It's a political and economic problem, not a technological one. Technically safe-ish nukes are almost possible. But you don't hand nuke technology to pointy-haired bosses and freebooting profiteers like TEPCO and expect them to run it safely - because they can't and won't.
If anyone believes otherwise, email me and I'll sell you a nice shiny bridge someone gave me recently.
At a fair price, too.
Add to that that most nuclear waste sites need some form of -probably costly- maintenance. We KNOW that at some moment in the future some CEO/Minister or whatever will have the bright idea of suppressing this superfluous expending, or simply will lack the resources for performing said maintenance.
How many more disasters before you work out that nuclear power is not safe and never will be as long as we allow humans to design, build and control them? If it were safe we wouldn't be able to quote a long list of nuclear accidents. Not many people have been killed, but that is not the only measure of safety. Large areas of land have been polluted and the cleanup costs have been enormous. If nuclear power were as safe as claimed there would be not a single accident.
"How many more disasters before you work out that ANY non-trivial industry is not inherently safe and never will be as long as we allow humans to design, build and control them?"
There, fixed that for you.
Number of people killed by renewable electricity generation at Vajont, in 1963: over 2000.

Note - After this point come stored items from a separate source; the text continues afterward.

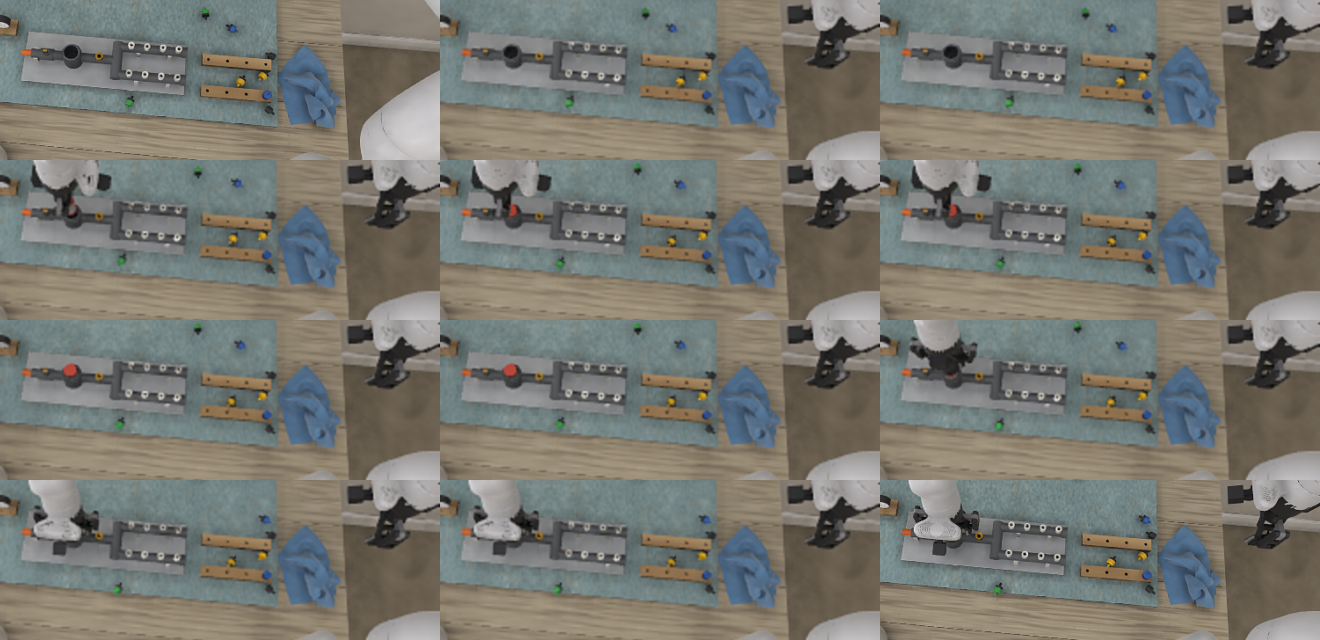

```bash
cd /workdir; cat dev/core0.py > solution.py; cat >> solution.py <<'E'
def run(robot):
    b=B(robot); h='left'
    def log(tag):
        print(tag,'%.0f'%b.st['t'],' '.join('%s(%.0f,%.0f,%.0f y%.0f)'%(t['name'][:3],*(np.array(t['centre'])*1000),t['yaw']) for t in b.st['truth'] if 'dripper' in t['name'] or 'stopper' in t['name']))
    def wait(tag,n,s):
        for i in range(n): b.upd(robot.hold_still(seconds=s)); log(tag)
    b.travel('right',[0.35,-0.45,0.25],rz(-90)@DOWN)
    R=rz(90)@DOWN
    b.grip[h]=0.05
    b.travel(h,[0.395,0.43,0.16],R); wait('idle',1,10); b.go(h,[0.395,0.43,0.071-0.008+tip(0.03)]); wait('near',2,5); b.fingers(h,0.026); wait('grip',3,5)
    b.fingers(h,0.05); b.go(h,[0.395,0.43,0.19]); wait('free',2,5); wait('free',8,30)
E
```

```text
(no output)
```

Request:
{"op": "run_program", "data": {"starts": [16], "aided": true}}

Entire towns and villages were literally wiped off the map. Entire families killed. In some villages, nothing at all remained to even suggest a village had stood there.
And that's just ONE example of how other, non-nuclear, industries can fucking things up on a truly monumental scale.
Now, let's look at coal-fired power stations. How about this trivial little incident? What about the Piper Alpha disaster? Or the Deepwater Horizon? How much do you think has been spent so far on the oil spillages that cost billions of dollars, and many, many years, to clean up?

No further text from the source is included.